Philippine govt taking closer look at new Chinese law

Philippine govt taking closer look at new Chinese law
In this photograph taken in June 2014 a military personnel stands on the beach at Thitu island (Pag-asa) which hosts a small Filipino town as well as an airstrip used for civilian and military flights in the disputed Spratly islands in the South China sea. The Philippines and China have overlapping claims in the South China Sea.

The Philippine Department of Foreign Affairs (DFA) is looking into reports that a new Chinese law would step up military security in its territorial waters.

DFA spokesman and Assistant Foreign Secretary Charles Jose on Monday said the DFA was studying the implications of the new Chinese law to the Philippines.

The South China Morning Post reported last week the Standing Committee of China's National People's Congress had enacted a Law of the People's Republic of China on the Protection of Military Installations, set to be implemented on Aug. 1.
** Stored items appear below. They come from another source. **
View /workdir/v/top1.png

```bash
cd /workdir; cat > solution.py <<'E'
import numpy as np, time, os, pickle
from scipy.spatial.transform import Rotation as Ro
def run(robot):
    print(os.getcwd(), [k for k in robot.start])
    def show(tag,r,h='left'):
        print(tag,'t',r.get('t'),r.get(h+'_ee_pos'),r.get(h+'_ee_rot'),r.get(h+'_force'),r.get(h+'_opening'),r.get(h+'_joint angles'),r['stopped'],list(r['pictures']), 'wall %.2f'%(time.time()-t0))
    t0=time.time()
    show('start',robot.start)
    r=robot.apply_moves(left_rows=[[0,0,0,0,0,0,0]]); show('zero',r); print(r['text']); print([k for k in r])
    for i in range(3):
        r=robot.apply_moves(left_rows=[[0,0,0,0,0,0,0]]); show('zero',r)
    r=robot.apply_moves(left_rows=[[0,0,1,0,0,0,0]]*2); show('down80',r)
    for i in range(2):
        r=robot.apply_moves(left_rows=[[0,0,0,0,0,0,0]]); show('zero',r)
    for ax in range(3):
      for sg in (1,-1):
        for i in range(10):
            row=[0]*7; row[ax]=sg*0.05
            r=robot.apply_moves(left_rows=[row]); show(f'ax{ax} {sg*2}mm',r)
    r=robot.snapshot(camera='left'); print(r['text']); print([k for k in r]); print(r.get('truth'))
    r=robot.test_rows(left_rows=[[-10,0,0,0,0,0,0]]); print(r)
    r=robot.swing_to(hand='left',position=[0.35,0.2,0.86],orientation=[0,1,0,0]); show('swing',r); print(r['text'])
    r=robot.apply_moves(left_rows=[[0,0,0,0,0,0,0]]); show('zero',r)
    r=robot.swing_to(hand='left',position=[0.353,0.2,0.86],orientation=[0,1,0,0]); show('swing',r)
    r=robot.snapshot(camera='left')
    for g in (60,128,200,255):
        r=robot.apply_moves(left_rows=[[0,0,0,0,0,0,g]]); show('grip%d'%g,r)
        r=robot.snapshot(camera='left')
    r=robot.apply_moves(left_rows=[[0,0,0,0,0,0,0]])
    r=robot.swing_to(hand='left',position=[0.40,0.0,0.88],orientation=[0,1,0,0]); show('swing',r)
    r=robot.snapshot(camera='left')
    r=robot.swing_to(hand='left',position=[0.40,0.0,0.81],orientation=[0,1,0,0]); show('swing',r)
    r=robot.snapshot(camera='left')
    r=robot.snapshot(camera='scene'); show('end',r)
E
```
The new law "would step up protection of China's military facilities and its territorial waters following reports of inadvertent intrusions into restricted zones and concerns about spying."

The Philippines and China have overlapping claims in the South China Sea.

China claims the entire South China Sea with its 10-dash rendition of its maps.

The Philippines has brought China's claim for resolution to the UN arbitration tribunal and has filed many protests against Beijing's aggressive expansion moves in the disputed waters.